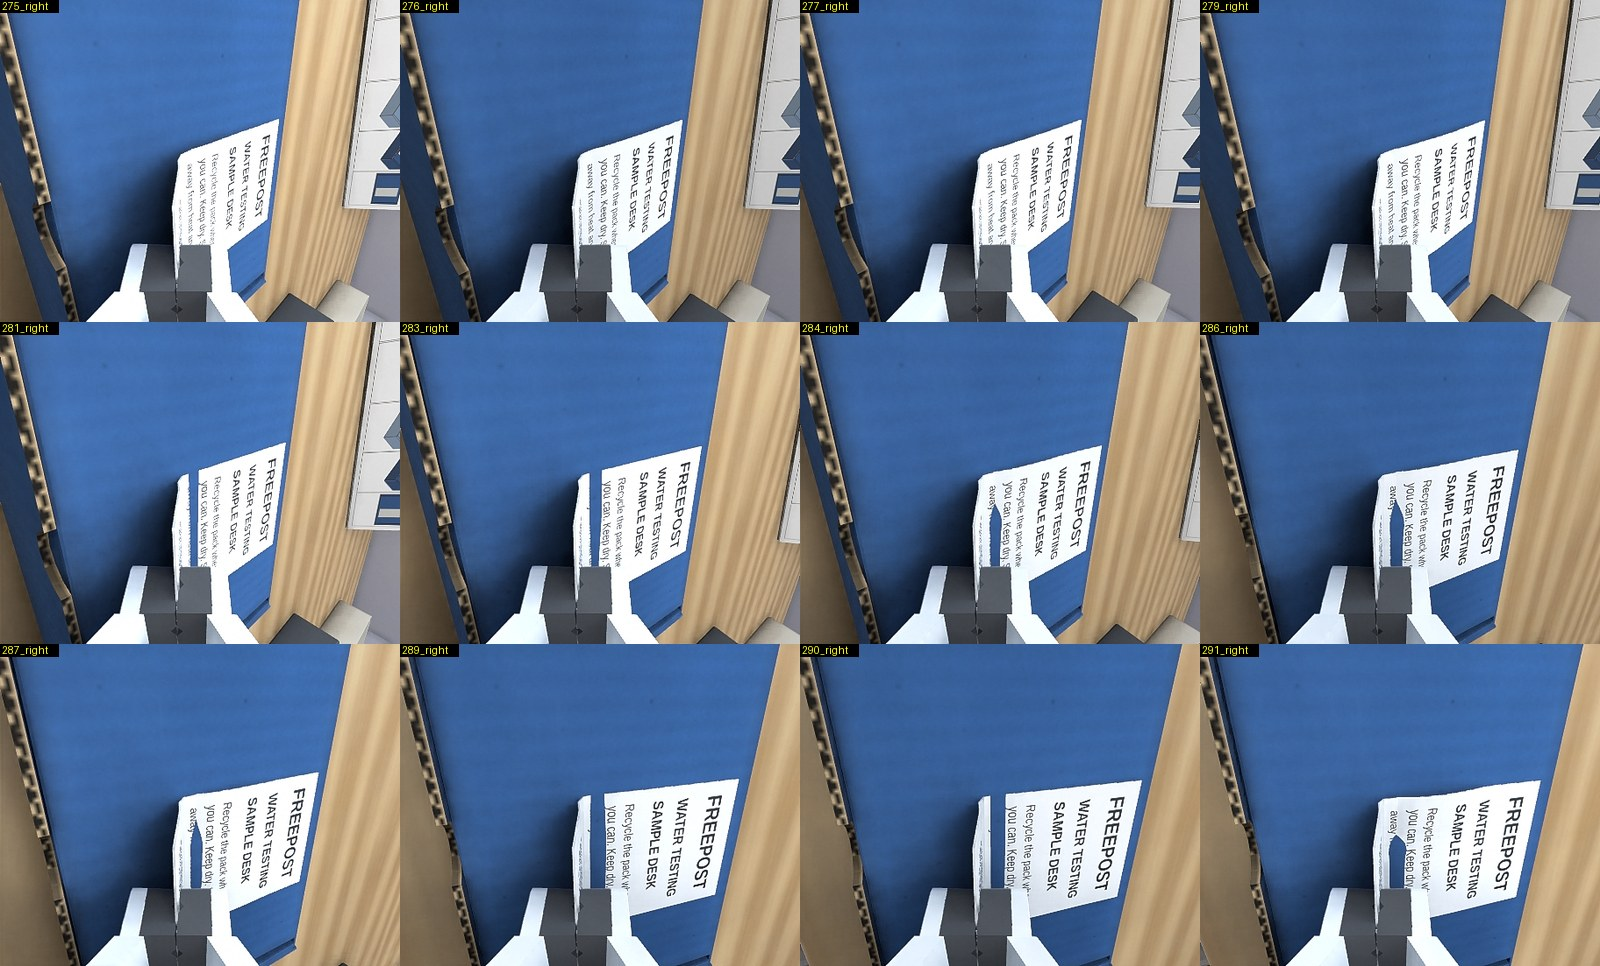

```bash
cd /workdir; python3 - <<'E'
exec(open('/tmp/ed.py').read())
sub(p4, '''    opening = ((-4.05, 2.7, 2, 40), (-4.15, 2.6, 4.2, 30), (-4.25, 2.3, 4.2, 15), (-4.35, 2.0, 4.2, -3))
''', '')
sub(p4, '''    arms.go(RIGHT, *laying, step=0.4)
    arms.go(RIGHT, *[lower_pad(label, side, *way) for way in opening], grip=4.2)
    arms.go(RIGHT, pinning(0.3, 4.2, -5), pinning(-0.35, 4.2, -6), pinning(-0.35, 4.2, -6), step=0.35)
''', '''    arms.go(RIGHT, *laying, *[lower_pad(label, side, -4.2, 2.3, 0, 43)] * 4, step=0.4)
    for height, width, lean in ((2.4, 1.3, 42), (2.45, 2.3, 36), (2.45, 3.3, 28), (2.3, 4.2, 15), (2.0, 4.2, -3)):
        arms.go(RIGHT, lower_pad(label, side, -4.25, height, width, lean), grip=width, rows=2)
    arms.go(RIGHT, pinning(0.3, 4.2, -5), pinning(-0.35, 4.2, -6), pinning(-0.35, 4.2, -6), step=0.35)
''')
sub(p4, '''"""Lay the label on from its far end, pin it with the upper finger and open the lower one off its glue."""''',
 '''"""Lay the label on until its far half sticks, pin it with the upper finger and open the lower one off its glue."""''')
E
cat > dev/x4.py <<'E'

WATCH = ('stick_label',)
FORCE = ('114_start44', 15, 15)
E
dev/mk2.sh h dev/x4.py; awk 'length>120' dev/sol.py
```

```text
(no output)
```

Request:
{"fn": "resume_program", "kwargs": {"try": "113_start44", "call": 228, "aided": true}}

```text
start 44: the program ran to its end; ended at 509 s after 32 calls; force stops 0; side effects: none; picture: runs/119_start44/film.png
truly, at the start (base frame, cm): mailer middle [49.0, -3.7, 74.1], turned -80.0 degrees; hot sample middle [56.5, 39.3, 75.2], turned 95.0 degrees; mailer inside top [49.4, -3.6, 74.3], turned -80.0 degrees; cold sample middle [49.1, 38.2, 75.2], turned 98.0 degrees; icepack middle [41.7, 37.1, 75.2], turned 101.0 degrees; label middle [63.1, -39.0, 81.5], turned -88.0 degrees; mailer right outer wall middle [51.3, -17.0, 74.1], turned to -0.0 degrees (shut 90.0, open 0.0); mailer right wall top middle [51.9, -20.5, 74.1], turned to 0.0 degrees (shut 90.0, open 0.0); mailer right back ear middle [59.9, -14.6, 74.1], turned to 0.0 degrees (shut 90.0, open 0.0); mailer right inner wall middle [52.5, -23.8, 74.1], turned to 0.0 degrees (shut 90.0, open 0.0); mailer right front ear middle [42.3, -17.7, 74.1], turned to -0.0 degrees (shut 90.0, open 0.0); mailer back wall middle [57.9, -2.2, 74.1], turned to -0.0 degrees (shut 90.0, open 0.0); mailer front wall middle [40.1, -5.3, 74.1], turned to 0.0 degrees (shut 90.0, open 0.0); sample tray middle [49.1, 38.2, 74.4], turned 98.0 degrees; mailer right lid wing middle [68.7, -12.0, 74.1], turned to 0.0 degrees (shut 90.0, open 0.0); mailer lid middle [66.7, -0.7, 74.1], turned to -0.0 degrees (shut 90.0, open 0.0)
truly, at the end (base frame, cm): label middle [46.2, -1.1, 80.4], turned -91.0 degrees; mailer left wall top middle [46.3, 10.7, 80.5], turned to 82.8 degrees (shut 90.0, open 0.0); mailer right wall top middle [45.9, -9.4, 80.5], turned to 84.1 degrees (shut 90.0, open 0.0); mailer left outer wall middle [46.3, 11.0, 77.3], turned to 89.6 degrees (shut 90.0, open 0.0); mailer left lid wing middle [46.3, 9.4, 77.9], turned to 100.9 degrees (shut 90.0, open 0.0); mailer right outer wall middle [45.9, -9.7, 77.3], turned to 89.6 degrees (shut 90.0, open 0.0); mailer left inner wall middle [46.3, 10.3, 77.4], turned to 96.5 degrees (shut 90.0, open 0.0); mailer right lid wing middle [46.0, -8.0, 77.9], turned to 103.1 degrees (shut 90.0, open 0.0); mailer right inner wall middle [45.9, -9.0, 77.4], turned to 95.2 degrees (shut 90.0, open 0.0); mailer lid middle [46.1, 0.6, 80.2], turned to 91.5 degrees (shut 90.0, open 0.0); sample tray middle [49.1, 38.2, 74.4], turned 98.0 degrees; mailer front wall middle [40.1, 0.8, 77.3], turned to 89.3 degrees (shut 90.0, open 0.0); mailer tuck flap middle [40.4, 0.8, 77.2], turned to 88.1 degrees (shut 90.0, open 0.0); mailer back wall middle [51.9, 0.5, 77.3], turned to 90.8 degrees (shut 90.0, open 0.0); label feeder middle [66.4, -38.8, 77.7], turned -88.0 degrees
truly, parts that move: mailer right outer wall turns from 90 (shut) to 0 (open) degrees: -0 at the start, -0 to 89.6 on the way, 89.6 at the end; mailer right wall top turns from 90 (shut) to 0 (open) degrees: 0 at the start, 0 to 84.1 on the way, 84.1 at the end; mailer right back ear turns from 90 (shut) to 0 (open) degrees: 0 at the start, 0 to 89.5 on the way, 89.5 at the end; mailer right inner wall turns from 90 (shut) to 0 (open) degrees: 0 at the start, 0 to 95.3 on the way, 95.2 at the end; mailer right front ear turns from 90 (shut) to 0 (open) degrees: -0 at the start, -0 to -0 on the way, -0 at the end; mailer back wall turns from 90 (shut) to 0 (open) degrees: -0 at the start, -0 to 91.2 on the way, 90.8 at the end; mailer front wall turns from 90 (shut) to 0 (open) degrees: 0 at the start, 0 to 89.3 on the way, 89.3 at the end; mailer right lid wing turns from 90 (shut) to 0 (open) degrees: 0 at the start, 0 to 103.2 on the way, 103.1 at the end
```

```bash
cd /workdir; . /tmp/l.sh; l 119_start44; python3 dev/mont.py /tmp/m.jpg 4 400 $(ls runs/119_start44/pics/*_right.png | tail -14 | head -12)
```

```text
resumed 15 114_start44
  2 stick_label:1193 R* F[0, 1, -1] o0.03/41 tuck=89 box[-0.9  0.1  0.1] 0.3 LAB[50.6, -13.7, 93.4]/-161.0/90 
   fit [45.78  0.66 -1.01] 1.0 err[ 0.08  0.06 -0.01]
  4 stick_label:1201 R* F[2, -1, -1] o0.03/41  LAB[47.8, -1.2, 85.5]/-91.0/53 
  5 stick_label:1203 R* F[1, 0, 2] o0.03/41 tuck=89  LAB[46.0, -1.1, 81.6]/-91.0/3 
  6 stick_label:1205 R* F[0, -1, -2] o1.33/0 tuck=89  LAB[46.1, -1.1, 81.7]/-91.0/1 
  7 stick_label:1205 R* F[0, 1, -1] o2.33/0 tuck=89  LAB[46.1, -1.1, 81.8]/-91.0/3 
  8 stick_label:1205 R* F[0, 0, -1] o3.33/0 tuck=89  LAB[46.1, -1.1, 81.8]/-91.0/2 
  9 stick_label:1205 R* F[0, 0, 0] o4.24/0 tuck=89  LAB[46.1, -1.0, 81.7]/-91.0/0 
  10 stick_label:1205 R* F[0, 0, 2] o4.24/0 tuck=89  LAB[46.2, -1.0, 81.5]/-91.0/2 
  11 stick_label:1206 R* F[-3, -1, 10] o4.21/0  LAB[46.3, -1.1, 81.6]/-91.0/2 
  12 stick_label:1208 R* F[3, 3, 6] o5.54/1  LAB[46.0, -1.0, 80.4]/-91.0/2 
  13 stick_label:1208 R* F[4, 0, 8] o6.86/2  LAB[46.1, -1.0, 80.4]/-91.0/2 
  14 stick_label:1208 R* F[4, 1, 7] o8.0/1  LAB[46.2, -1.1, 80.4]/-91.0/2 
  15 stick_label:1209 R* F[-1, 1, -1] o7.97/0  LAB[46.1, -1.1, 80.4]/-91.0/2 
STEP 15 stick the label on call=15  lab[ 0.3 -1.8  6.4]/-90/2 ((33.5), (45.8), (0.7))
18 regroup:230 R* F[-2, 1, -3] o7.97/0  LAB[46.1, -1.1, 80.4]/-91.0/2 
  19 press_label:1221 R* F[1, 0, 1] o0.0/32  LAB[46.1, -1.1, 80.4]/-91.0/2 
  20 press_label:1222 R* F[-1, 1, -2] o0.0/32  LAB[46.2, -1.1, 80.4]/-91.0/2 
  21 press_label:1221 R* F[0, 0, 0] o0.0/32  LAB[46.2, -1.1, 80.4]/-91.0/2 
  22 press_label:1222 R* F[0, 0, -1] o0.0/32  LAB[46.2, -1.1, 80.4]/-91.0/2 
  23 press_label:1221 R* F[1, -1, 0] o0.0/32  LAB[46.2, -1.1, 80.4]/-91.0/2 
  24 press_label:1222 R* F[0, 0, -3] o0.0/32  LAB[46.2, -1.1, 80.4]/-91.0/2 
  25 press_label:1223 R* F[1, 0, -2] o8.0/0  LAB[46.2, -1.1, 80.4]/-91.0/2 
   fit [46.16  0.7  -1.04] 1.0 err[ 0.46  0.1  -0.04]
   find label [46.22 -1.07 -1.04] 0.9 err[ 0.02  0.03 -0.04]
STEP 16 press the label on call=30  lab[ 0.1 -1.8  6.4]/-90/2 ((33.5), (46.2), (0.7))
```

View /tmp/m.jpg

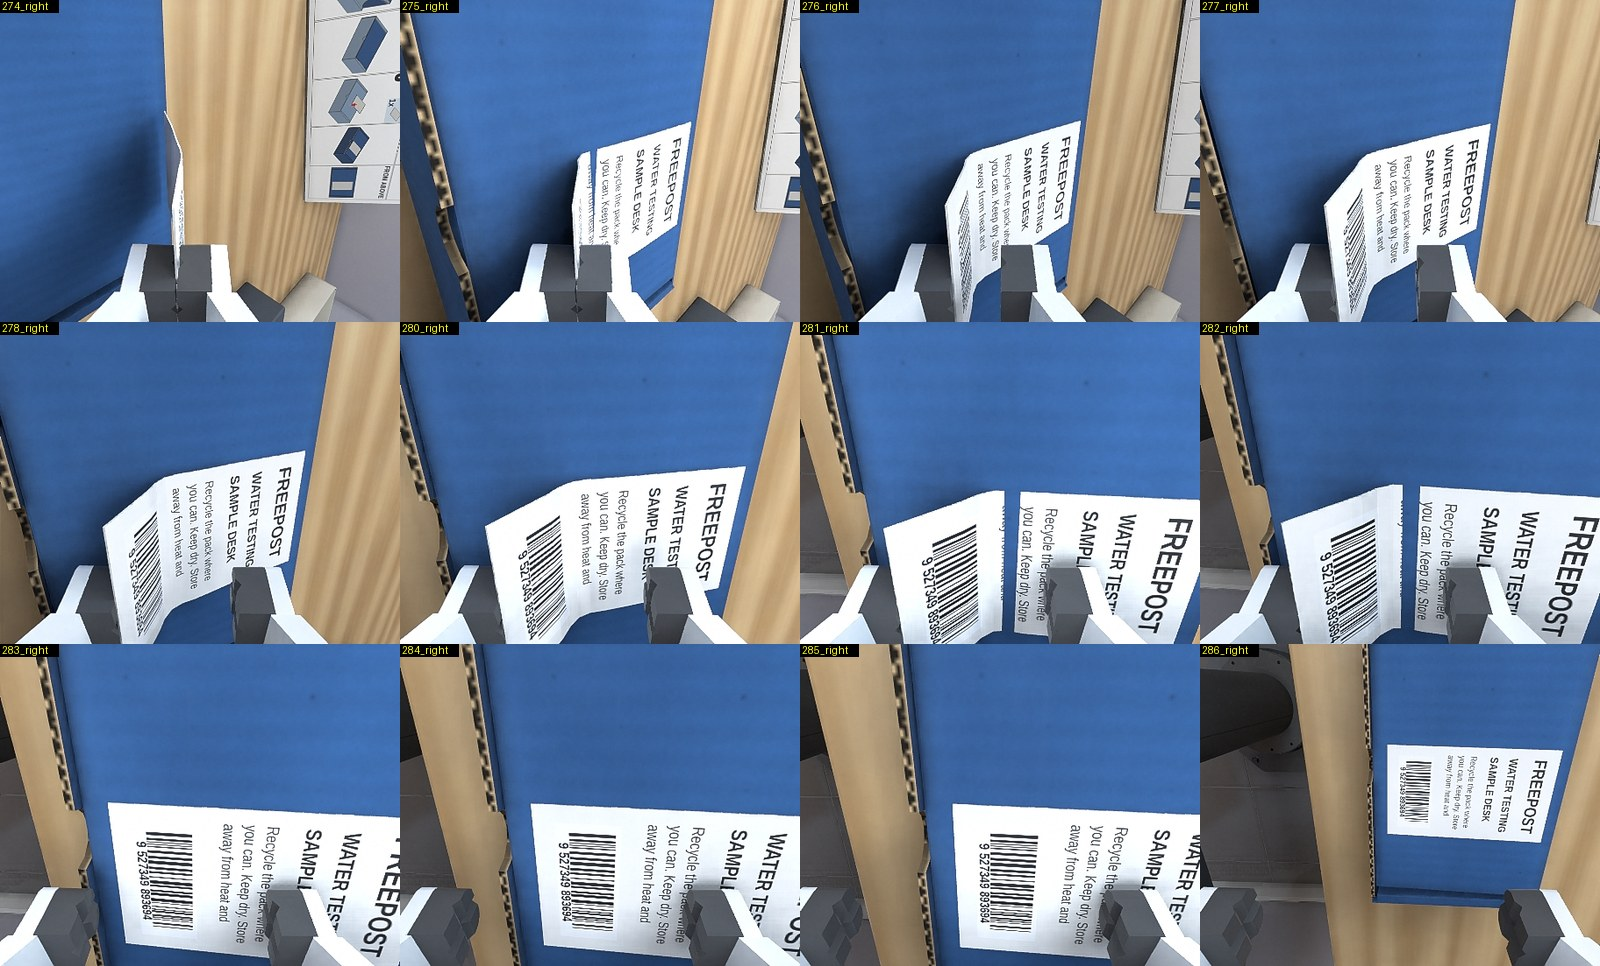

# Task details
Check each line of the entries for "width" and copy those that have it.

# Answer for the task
    for height, width, lean in ((2.4, 1.3, 42), (2.45, 2.3, 36), (2.45, 3.3, 28), (2.3, 4.2, 15), (2.0, 4.2, -3)):
        arms.go(RIGHT, lower_pad(label, side, -4.25, height, width, lean), grip=width, rows=2)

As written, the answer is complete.